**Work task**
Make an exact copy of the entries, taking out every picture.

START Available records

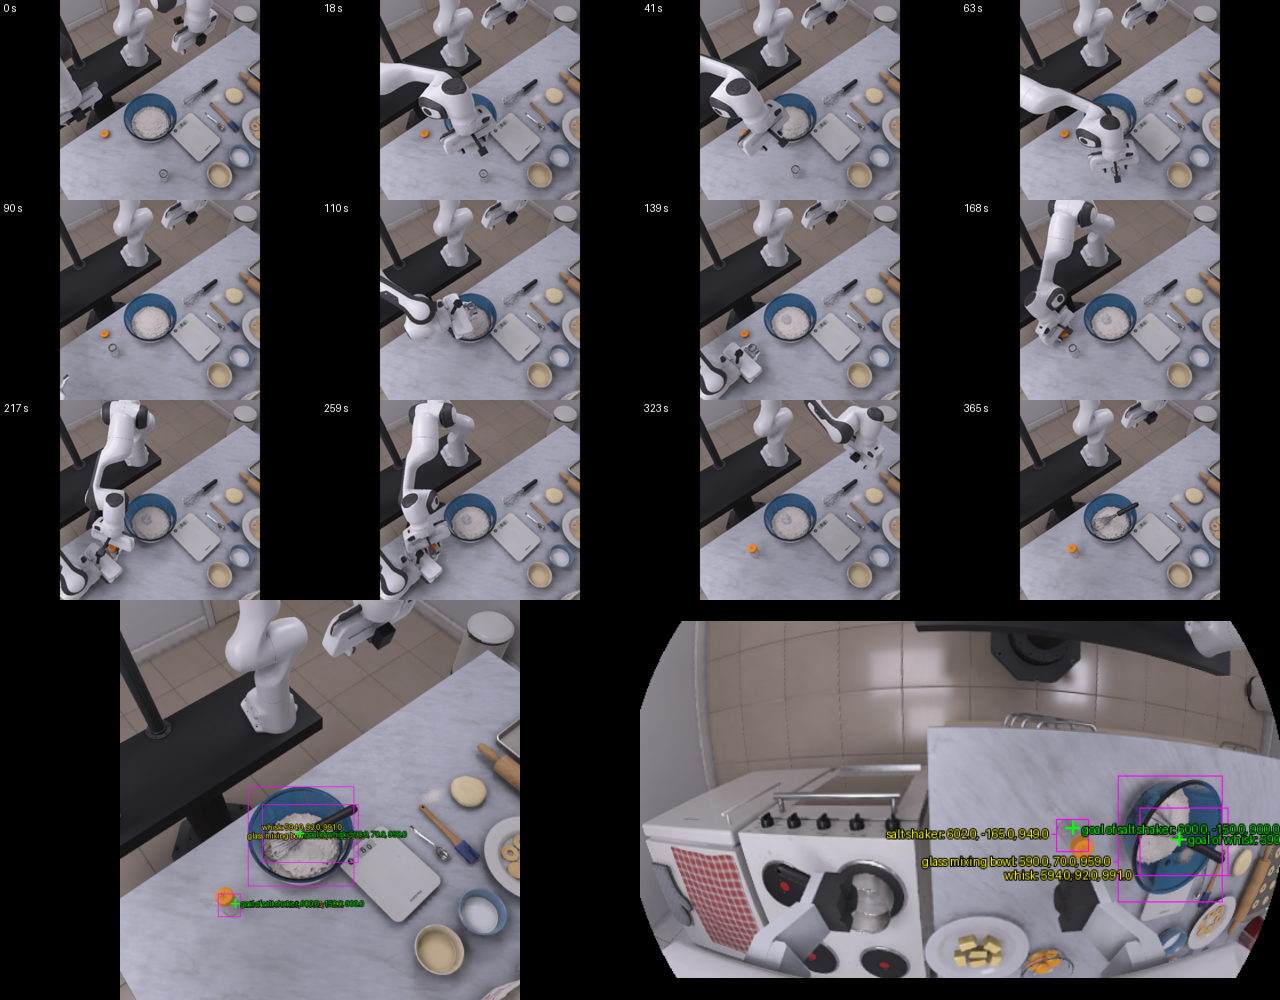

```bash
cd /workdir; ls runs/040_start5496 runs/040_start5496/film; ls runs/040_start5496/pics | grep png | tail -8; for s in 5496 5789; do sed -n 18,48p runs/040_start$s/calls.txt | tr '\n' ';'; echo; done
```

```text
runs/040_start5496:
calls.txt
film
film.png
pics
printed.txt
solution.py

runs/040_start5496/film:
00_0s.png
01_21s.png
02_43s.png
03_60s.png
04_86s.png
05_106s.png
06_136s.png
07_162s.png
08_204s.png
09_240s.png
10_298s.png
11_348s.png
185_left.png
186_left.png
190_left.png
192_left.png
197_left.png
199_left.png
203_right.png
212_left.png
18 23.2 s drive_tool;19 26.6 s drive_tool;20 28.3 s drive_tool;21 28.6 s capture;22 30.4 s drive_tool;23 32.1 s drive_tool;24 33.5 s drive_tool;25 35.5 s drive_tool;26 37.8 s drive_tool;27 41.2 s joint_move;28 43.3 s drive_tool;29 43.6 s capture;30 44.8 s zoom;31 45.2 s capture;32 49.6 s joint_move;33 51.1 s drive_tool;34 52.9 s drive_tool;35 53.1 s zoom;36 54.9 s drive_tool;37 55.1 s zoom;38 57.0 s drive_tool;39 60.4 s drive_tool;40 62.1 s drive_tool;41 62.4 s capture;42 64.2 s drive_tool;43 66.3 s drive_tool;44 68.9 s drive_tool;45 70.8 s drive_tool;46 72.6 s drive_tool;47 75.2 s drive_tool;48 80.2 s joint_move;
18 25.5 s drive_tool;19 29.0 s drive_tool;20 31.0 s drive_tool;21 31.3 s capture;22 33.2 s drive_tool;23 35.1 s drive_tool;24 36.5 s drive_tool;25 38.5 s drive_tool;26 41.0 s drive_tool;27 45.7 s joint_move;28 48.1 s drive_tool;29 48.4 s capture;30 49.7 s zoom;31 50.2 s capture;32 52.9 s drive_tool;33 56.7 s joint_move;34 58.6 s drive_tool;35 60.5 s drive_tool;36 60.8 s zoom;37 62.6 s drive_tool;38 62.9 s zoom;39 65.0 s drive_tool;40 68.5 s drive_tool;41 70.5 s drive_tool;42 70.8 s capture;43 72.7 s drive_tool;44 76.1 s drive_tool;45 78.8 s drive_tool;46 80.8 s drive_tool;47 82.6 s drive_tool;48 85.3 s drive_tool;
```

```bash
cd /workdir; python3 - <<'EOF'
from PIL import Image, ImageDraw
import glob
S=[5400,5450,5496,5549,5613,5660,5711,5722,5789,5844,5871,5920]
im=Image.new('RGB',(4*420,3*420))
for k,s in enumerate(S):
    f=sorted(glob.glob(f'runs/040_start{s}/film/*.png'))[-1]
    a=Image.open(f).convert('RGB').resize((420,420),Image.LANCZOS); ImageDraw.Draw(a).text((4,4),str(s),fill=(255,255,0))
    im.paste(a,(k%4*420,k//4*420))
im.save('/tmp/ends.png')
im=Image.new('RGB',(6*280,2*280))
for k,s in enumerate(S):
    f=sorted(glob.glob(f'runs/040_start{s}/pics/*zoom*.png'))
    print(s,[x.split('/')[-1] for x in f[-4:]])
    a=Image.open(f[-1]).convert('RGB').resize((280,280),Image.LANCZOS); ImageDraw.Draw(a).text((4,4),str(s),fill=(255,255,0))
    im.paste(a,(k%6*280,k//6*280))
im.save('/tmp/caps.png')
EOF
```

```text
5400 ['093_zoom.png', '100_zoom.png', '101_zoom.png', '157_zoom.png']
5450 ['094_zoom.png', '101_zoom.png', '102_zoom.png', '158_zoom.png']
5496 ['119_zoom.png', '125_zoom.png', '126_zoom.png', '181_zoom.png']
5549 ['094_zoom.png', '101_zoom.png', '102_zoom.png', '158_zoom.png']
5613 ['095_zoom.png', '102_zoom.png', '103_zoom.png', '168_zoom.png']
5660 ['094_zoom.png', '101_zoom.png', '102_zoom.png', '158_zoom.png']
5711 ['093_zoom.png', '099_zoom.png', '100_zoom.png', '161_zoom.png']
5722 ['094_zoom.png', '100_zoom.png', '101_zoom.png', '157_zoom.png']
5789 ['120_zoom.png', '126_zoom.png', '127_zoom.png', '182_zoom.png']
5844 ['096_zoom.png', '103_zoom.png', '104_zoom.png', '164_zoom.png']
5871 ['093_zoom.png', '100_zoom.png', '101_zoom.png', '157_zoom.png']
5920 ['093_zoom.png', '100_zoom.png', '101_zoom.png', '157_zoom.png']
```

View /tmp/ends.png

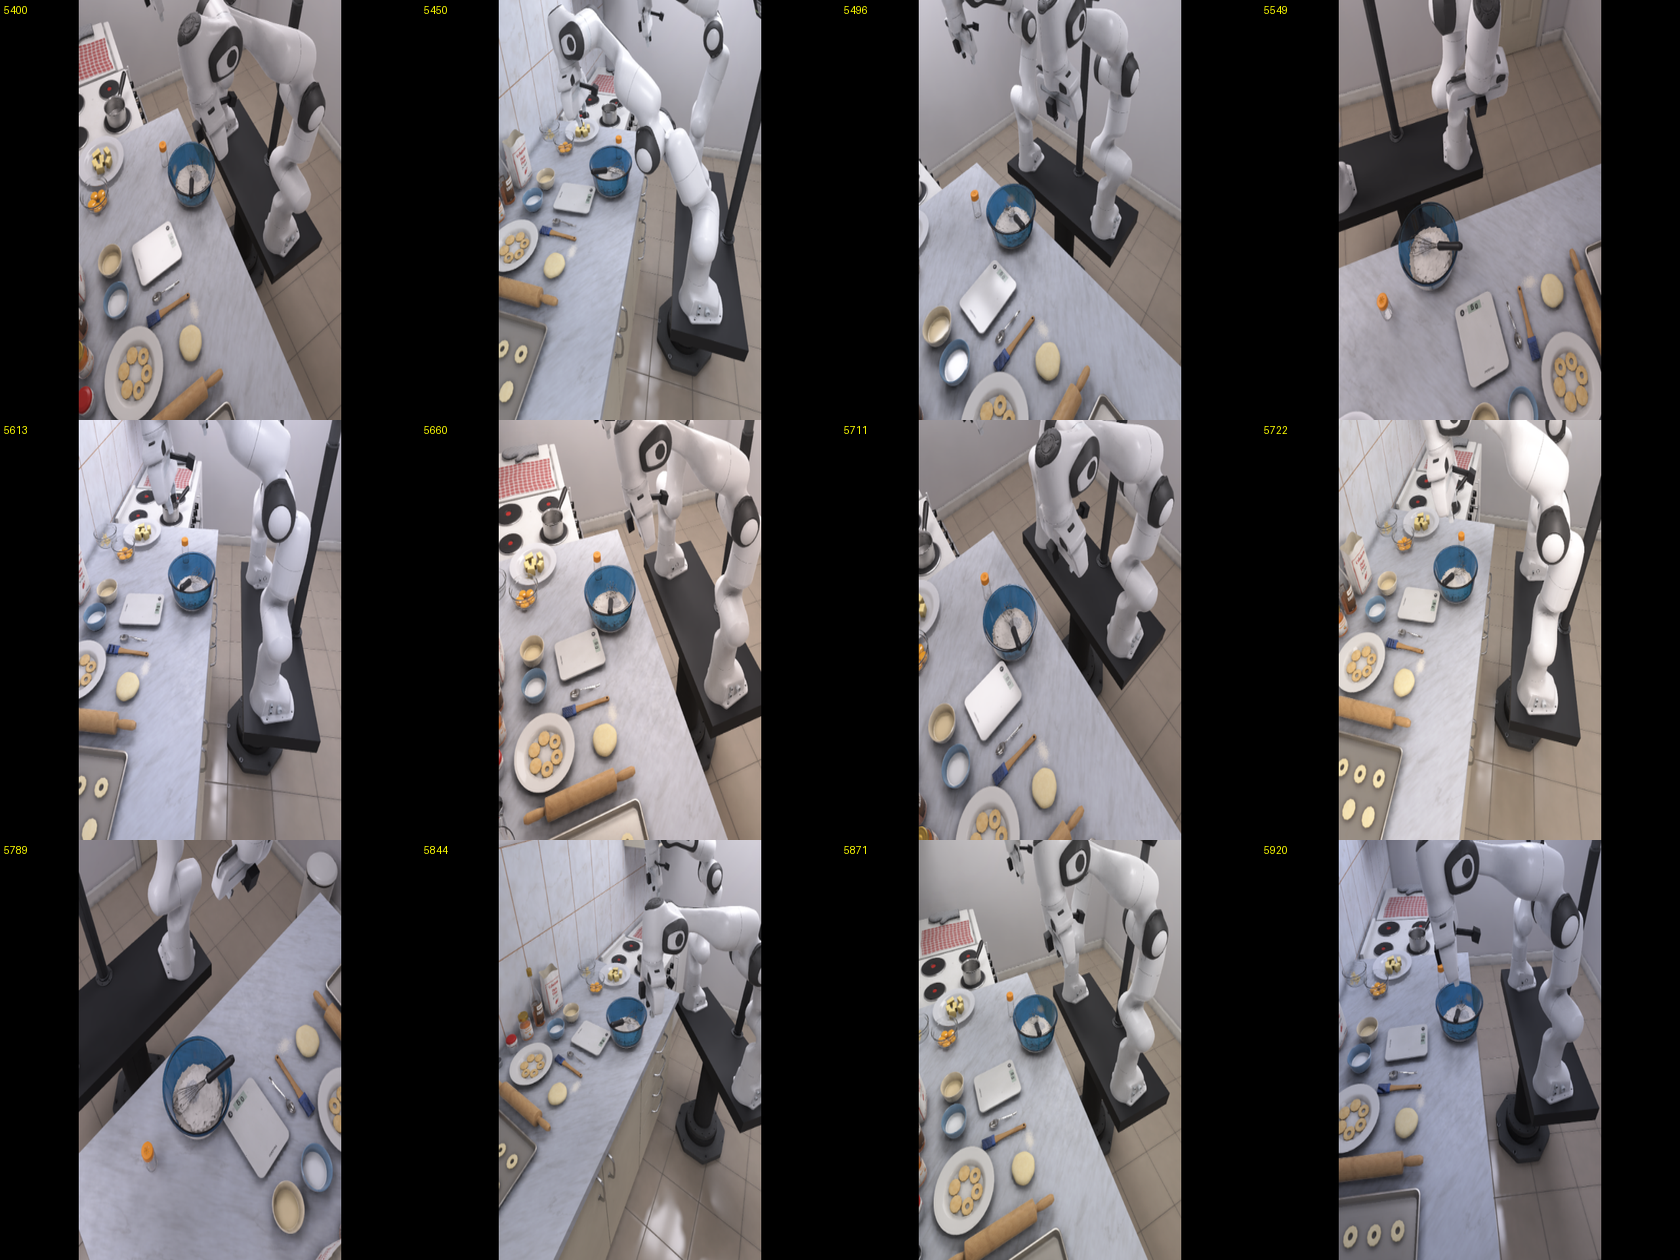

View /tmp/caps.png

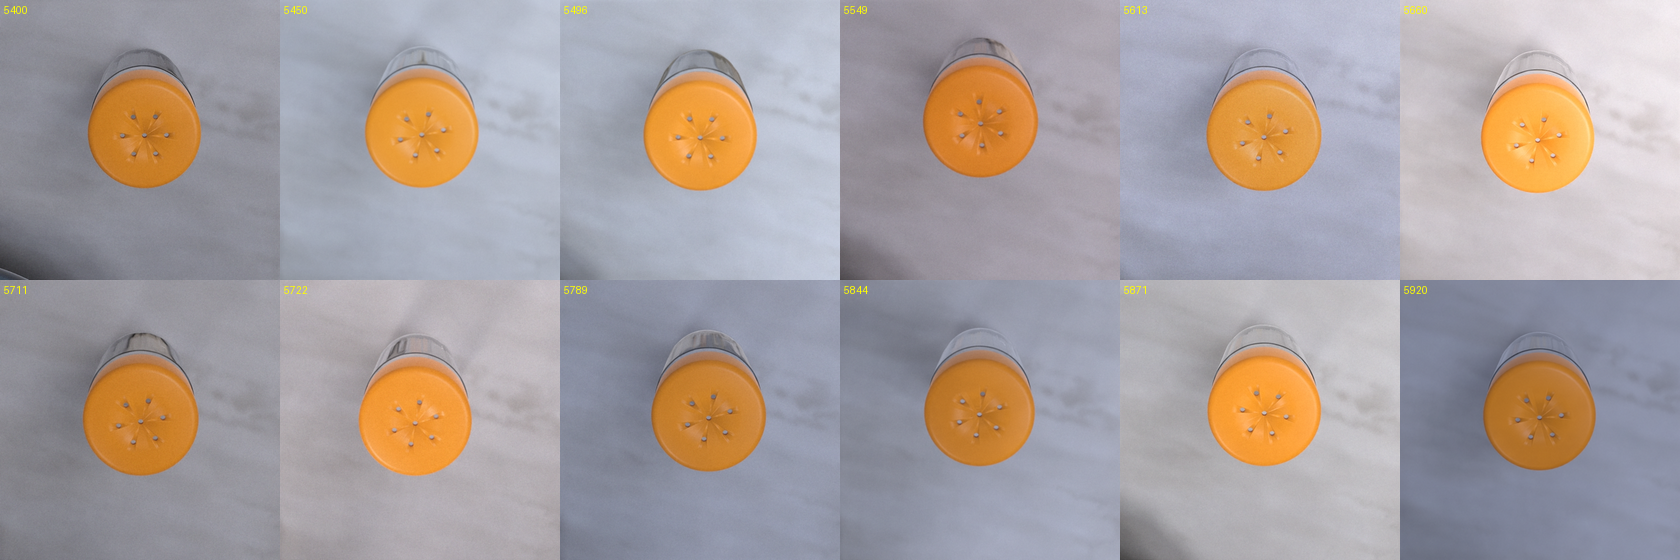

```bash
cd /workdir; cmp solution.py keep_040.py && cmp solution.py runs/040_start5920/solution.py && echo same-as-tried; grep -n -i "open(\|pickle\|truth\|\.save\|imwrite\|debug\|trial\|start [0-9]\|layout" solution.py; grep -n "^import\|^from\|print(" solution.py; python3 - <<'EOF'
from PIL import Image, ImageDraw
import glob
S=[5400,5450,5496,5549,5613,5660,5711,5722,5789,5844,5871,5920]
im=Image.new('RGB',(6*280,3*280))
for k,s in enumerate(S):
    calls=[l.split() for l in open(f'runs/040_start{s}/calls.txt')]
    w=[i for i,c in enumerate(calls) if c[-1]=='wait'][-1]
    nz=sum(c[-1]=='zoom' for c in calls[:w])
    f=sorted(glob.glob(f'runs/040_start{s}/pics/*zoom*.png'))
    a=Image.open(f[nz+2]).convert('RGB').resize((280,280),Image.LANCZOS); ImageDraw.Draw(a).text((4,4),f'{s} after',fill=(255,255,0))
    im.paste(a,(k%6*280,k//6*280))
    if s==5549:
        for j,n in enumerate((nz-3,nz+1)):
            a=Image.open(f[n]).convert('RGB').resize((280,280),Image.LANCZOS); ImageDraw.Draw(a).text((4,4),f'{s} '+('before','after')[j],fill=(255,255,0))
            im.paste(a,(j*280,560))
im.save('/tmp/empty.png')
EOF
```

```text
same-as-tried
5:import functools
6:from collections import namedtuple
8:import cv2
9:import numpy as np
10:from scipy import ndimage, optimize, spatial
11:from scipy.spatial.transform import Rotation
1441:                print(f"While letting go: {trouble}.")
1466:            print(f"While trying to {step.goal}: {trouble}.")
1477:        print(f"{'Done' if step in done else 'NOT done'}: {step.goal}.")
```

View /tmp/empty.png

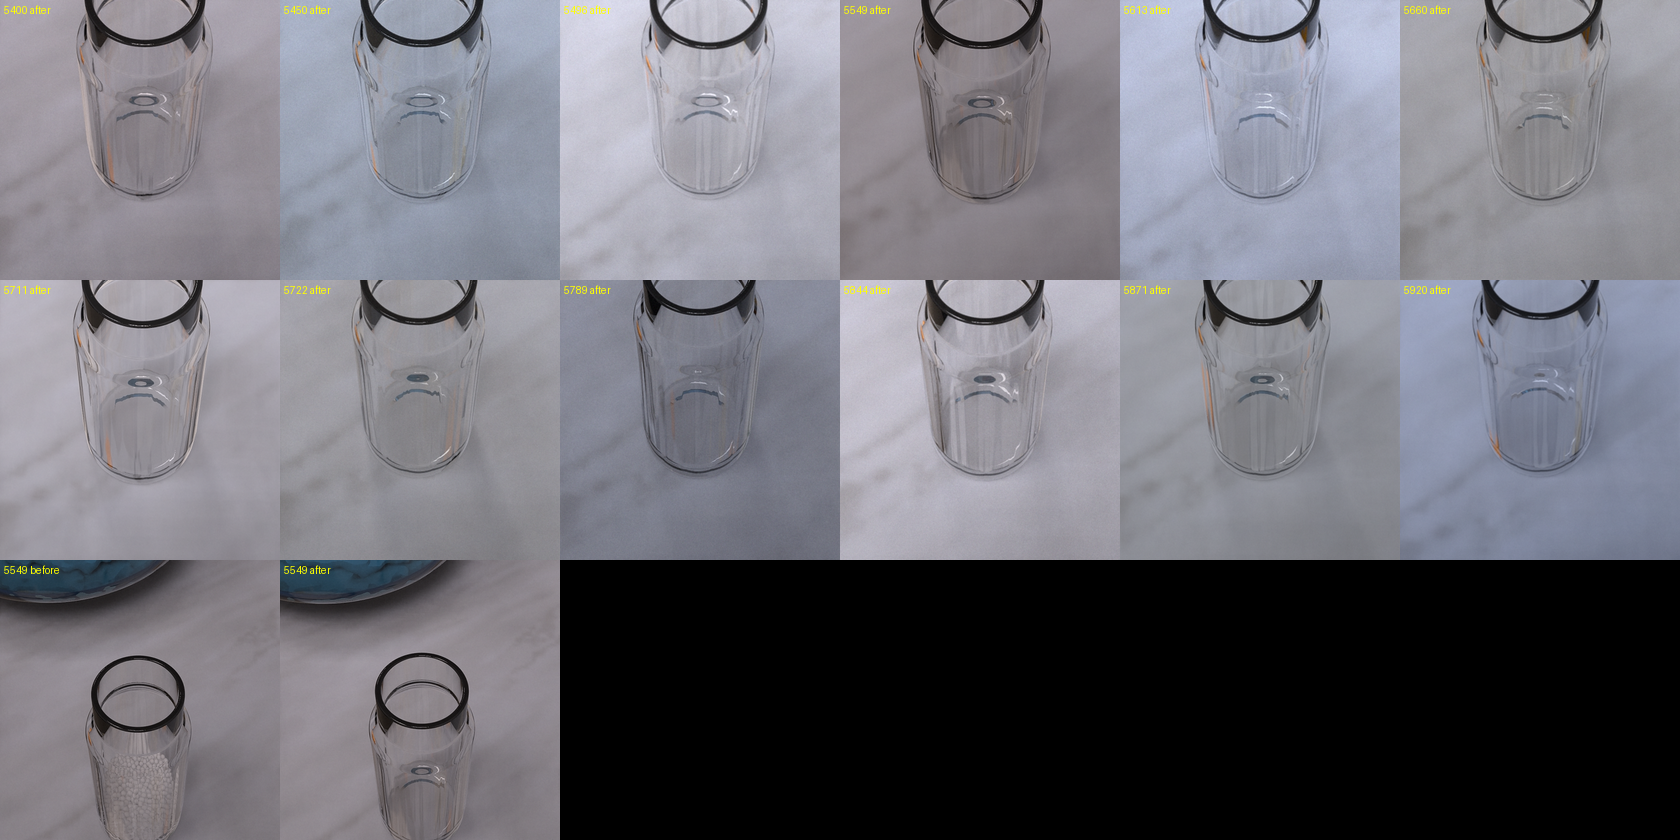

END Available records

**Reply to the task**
```bash
cd /workdir; ls runs/040_start5496 runs/040_start5496/film; ls runs/040_start5496/pics | grep png | tail -8; for s in 5496 5789; do sed -n 18,48p runs/040_start$s/calls.txt | tr '\n' ';'; echo; done
```

```text
runs/040_start5496:
calls.txt
film
film.png
pics
printed.txt
solution.py

runs/040_start5496/film:
00_0s.png
01_21s.png
02_43s.png
03_60s.png
04_86s.png
05_106s.png
06_136s.png
07_162s.png
08_204s.png
09_240s.png
10_298s.png
11_348s.png
185_left.png
186_left.png
190_left.png
192_left.png
197_left.png
199_left.png
203_right.png
212_left.png
18 23.2 s drive_tool;19 26.6 s drive_tool;20 28.3 s drive_tool;21 28.6 s capture;22 30.4 s drive_tool;23 32.1 s drive_tool;24 33.5 s drive_tool;25 35.5 s drive_tool;26 37.8 s drive_tool;27 41.2 s joint_move;28 43.3 s drive_tool;29 43.6 s capture;30 44.8 s zoom;31 45.2 s capture;32 49.6 s joint_move;33 51.1 s drive_tool;34 52.9 s drive_tool;35 53.1 s zoom;36 54.9 s drive_tool;37 55.1 s zoom;38 57.0 s drive_tool;39 60.4 s drive_tool;40 62.1 s drive_tool;41 62.4 s capture;42 64.2 s drive_tool;43 66.3 s drive_tool;44 68.9 s drive_tool;45 70.8 s drive_tool;46 72.6 s drive_tool;47 75.2 s drive_tool;48 80.2 s joint_move;
18 25.5 s drive_tool;19 29.0 s drive_tool;20 31.0 s drive_tool;21 31.3 s capture;22 33.2 s drive_tool;23 35.1 s drive_tool;24 36.5 s drive_tool;25 38.5 s drive_tool;26 41.0 s drive_tool;27 45.7 s joint_move;28 48.1 s drive_tool;29 48.4 s capture;30 49.7 s zoom;31 50.2 s capture;32 52.9 s drive_tool;33 56.7 s joint_move;34 58.6 s drive_tool;35 60.5 s drive_tool;36 60.8 s zoom;37 62.6 s drive_tool;38 62.9 s zoom;39 65.0 s drive_tool;40 68.5 s drive_tool;41 70.5 s drive_tool;42 70.8 s capture;43 72.7 s drive_tool;44 76.1 s drive_tool;45 78.8 s drive_tool;46 80.8 s drive_tool;47 82.6 s drive_tool;48 85.3 s drive_tool;
```

```bash
cd /workdir; python3 - <<'EOF'
from PIL import Image, ImageDraw
import glob
S=[5400,5450,5496,5549,5613,5660,5711,5722,5789,5844,5871,5920]
im=Image.new('RGB',(4*420,3*420))
for k,s in enumerate(S):
    f=sorted(glob.glob(f'runs/040_start{s}/film/*.png'))[-1]
    a=Image.open(f).convert('RGB').resize((420,420),Image.LANCZOS); ImageDraw.Draw(a).text((4,4),str(s),fill=(255,255,0))
    im.paste(a,(k%4*420,k//4*420))
im.save('/tmp/ends.png')
im=Image.new('RGB',(6*280,2*280))
for k,s in enumerate(S):
    f=sorted(glob.glob(f'runs/040_start{s}/pics/*zoom*.png'))
    print(s,[x.split('/')[-1] for x in f[-4:]])
    a=Image.open(f[-1]).convert('RGB').resize((280,280),Image.LANCZOS); ImageDraw.Draw(a).text((4,4),str(s),fill=(255,255,0))
    im.paste(a,(k%6*280,k//6*280))
im.save('/tmp/caps.png')
EOF
```

```text
5400 ['093_zoom.png', '100_zoom.png', '101_zoom.png', '157_zoom.png']
5450 ['094_zoom.png', '101_zoom.png', '102_zoom.png', '158_zoom.png']
5496 ['119_zoom.png', '125_zoom.png', '126_zoom.png', '181_zoom.png']
5549 ['094_zoom.png', '101_zoom.png', '102_zoom.png', '158_zoom.png']
5613 ['095_zoom.png', '102_zoom.png', '103_zoom.png', '168_zoom.png']
5660 ['094_zoom.png', '101_zoom.png', '102_zoom.png', '158_zoom.png']
5711 ['093_zoom.png', '099_zoom.png', '100_zoom.png', '161_zoom.png']
5722 ['094_zoom.png', '100_zoom.png', '101_zoom.png', '157_zoom.png']
5789 ['120_zoom.png', '126_zoom.png', '127_zoom.png', '182_zoom.png']
5844 ['096_zoom.png', '103_zoom.png', '104_zoom.png', '164_zoom.png']
5871 ['093_zoom.png', '100_zoom.png', '101_zoom.png', '157_zoom.png']
5920 ['093_zoom.png', '100_zoom.png', '101_zoom.png', '157_zoom.png']
```

View /tmp/ends.png


View /tmp/caps.png


```bash
cd /workdir; cmp solution.py keep_040.py && cmp solution.py runs/040_start5920/solution.py && echo same-as-tried; grep -n -i "open(\|pickle\|truth\|\.save\|imwrite\|debug\|trial\|start [0-9]\|layout" solution.py; grep -n "^import\|^from\|print(" solution.py; python3 - <<'EOF'
from PIL import Image, ImageDraw
import glob
S=[5400,5450,5496,5549,5613,5660,5711,5722,5789,5844,5871,5920]
im=Image.new('RGB',(6*280,3*280))
for k,s in enumerate(S):
    calls=[l.split() for l in open(f'runs/040_start{s}/calls.txt')]
    w=[i for i,c in enumerate(calls) if c[-1]=='wait'][-1]
    nz=sum(c[-1]=='zoom' for c in calls[:w])
    f=sorted(glob.glob(f'runs/040_start{s}/pics/*zoom*.png'))
    a=Image.open(f[nz+2]).convert('RGB').resize((280,280),Image.LANCZOS); ImageDraw.Draw(a).text((4,4),f'{s} after',fill=(255,255,0))
    im.paste(a,(k%6*280,k//6*280))
    if s==5549:
        for j,n in enumerate((nz-3,nz+1)):
            a=Image.open(f[n]).convert('RGB').resize((280,280),Image.LANCZOS); ImageDraw.Draw(a).text((4,4),f'{s} '+('before','after')[j],fill=(255,255,0))
            im.paste(a,(j*280,560))
im.save('/tmp/empty.png')
EOF
```

```text
same-as-tried
5:import functools
6:from collections import namedtuple
8:import cv2
9:import numpy as np
10:from scipy import ndimage, optimize, spatial
11:from scipy.spatial.transform import Rotation
1441:                print(f"While letting go: {trouble}.")
1466:            print(f"While trying to {step.goal}: {trouble}.")
1477:        print(f"{'Done' if step in done else 'NOT done'}: {step.goal}.")
```

View /tmp/empty.png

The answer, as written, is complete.